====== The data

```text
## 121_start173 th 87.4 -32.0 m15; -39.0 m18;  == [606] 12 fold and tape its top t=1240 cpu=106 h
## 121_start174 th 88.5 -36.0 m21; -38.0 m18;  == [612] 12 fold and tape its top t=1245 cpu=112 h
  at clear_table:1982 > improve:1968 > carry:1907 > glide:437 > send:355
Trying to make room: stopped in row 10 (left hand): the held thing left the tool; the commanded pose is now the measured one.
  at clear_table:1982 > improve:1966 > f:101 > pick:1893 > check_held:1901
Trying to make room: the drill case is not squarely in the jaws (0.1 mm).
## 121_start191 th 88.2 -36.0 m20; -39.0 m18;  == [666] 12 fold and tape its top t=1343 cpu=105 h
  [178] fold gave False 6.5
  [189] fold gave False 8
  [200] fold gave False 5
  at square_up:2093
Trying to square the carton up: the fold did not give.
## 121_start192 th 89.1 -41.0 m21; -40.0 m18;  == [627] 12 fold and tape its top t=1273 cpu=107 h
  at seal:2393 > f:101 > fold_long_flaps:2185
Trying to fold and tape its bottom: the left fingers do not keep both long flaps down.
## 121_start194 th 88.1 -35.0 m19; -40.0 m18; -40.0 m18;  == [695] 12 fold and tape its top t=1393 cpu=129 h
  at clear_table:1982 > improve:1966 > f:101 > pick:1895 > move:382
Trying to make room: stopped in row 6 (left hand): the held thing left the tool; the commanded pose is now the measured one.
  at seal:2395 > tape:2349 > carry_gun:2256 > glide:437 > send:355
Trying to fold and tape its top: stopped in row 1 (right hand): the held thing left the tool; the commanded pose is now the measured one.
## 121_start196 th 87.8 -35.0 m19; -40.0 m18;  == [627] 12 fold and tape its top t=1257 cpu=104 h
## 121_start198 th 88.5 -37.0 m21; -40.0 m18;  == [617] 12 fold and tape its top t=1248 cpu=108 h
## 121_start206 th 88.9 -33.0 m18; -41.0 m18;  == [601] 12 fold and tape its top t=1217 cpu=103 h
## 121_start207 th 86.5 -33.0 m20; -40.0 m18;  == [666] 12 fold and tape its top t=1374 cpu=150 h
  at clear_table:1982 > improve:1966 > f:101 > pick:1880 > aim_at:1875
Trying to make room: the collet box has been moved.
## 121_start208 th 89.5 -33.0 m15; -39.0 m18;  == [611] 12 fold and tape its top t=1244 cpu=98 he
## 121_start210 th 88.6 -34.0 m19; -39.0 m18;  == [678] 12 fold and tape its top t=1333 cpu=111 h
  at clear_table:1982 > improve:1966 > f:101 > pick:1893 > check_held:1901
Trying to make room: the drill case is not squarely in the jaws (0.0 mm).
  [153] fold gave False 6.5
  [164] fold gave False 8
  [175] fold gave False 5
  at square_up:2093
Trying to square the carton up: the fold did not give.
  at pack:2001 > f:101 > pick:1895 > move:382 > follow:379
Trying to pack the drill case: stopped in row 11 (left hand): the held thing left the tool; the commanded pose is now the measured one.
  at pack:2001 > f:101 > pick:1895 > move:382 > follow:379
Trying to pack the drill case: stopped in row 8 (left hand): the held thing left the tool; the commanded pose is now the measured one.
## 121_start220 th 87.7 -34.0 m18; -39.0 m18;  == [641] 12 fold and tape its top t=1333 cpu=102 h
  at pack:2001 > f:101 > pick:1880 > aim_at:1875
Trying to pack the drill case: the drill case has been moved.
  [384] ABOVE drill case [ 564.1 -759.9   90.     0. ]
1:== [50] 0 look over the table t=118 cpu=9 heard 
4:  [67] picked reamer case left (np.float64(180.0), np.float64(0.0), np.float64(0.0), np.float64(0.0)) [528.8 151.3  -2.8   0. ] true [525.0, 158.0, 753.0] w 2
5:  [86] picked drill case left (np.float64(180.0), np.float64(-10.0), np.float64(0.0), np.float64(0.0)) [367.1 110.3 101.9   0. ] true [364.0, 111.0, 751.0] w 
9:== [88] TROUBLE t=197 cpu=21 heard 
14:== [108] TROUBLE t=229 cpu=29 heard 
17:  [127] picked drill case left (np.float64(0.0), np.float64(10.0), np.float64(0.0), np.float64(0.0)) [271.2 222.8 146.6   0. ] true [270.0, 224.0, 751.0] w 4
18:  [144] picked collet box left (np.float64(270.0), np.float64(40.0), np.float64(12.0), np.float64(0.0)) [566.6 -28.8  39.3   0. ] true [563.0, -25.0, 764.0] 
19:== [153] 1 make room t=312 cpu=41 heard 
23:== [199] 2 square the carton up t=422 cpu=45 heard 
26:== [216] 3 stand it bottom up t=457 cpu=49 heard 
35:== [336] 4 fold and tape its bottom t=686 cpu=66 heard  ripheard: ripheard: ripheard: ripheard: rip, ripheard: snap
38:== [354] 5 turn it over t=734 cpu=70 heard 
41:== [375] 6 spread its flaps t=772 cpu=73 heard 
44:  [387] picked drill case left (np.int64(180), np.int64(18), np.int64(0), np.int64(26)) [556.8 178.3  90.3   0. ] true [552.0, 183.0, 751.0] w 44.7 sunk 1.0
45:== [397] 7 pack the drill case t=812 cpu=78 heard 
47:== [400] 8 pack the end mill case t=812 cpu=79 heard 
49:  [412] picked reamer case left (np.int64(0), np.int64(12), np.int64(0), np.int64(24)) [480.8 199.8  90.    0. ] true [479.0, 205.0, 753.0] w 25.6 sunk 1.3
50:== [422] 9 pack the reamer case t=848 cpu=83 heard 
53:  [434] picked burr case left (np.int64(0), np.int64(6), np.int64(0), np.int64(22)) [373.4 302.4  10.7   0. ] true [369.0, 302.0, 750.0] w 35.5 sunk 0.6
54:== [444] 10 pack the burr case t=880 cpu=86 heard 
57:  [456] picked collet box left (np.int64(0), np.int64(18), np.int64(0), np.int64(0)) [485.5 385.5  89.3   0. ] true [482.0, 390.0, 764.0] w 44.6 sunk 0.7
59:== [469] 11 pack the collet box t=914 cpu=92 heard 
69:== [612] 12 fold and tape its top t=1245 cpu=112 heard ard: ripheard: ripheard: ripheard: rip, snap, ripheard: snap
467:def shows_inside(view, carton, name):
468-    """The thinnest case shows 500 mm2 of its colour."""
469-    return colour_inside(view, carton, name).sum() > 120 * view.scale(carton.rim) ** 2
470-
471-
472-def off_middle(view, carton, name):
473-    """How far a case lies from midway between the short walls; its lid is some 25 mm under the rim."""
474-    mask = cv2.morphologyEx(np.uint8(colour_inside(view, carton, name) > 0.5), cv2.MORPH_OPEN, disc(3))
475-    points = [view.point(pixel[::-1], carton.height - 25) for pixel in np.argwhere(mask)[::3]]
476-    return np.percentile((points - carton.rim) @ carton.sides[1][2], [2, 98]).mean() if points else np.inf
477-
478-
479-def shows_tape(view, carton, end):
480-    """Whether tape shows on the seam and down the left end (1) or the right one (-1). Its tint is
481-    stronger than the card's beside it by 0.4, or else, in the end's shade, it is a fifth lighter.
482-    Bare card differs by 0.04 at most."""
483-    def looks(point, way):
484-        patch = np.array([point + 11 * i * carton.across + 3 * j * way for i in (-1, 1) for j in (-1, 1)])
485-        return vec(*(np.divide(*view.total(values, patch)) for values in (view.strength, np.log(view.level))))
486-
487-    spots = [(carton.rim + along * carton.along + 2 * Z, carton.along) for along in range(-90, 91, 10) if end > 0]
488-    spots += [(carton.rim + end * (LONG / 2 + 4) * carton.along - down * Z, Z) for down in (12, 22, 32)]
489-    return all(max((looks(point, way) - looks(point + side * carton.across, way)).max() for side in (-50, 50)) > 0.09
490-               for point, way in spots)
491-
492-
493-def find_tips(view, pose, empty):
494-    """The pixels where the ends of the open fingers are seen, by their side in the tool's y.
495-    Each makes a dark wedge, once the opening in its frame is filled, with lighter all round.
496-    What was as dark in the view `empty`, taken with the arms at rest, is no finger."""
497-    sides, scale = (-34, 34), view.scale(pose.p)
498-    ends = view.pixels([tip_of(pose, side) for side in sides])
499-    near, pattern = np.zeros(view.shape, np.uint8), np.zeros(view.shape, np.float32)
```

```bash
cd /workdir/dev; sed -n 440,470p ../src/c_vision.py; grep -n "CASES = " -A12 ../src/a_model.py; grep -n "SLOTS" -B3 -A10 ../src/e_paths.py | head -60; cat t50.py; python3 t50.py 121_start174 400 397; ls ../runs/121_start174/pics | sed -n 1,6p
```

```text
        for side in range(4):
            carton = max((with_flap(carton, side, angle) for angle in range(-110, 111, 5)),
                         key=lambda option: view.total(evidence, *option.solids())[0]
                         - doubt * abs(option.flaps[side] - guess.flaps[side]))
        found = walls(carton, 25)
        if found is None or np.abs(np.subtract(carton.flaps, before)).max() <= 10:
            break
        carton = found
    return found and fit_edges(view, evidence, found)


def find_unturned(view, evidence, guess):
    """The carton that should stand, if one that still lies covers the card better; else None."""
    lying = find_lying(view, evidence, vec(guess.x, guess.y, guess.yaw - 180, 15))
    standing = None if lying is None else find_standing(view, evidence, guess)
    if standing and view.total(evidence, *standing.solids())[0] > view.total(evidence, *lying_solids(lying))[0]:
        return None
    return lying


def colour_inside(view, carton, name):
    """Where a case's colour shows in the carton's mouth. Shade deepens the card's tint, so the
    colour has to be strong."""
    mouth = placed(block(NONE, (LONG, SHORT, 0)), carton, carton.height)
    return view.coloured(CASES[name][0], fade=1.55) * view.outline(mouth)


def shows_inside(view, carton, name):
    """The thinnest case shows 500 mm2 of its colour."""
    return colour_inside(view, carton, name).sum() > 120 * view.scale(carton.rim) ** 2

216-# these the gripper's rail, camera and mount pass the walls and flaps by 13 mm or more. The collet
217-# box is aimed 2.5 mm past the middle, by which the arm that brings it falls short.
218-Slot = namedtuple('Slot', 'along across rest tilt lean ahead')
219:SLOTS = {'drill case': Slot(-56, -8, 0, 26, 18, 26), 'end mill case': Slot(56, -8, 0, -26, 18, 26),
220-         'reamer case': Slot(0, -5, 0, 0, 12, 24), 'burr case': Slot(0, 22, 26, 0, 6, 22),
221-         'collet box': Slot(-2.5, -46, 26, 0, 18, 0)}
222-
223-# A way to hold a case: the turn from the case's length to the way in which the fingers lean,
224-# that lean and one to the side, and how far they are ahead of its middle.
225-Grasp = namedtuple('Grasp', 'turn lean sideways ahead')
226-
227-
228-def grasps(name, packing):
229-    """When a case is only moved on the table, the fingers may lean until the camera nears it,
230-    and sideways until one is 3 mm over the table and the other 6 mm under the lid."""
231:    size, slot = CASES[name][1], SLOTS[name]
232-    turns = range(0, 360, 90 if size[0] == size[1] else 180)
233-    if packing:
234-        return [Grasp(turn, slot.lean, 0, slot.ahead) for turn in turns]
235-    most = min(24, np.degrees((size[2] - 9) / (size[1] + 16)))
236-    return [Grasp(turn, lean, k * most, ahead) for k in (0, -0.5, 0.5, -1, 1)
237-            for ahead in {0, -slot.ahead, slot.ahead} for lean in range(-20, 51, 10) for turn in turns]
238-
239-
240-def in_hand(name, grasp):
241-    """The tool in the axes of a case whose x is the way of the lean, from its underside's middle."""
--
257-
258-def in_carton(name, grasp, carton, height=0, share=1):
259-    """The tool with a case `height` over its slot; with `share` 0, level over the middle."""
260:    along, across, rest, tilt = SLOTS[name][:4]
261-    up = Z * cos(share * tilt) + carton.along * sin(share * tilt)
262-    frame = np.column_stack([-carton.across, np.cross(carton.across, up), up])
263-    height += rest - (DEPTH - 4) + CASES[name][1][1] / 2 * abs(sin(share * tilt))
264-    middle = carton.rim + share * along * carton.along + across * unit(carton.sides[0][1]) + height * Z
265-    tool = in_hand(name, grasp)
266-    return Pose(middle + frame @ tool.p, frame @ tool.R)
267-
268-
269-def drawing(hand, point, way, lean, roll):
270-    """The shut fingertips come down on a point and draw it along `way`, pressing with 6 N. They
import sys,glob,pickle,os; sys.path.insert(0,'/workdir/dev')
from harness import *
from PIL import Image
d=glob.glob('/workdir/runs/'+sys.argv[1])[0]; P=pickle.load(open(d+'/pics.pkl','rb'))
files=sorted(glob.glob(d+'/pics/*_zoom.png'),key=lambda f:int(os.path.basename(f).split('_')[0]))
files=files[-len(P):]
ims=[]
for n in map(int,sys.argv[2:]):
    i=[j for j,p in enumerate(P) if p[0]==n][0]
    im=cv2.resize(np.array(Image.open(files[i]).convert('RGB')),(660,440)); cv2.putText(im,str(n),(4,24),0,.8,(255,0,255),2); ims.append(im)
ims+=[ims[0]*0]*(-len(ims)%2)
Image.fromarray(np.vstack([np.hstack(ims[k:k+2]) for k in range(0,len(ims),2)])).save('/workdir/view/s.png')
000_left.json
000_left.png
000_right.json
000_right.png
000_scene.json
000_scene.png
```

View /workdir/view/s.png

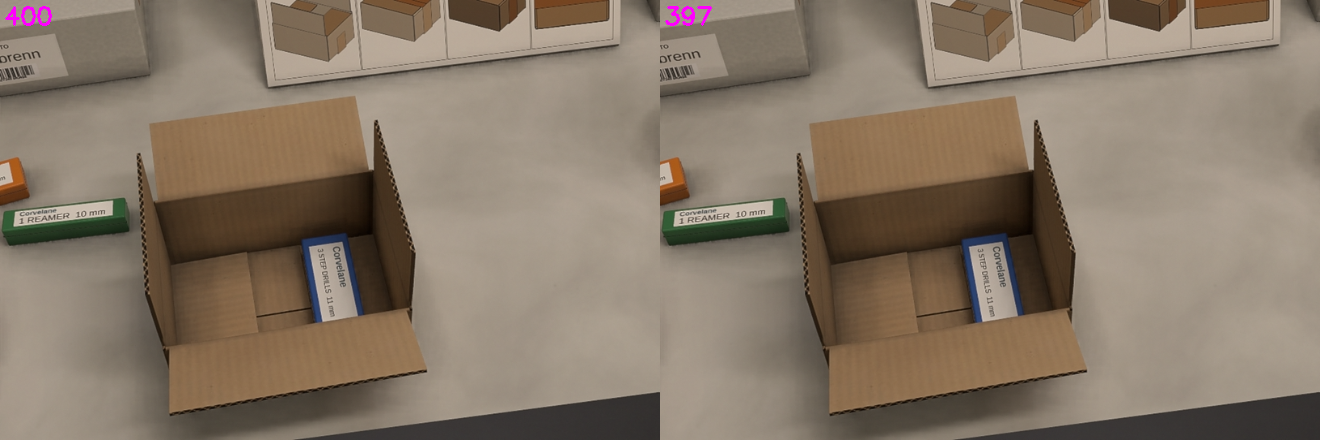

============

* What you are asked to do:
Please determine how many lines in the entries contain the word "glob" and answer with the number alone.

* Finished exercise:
3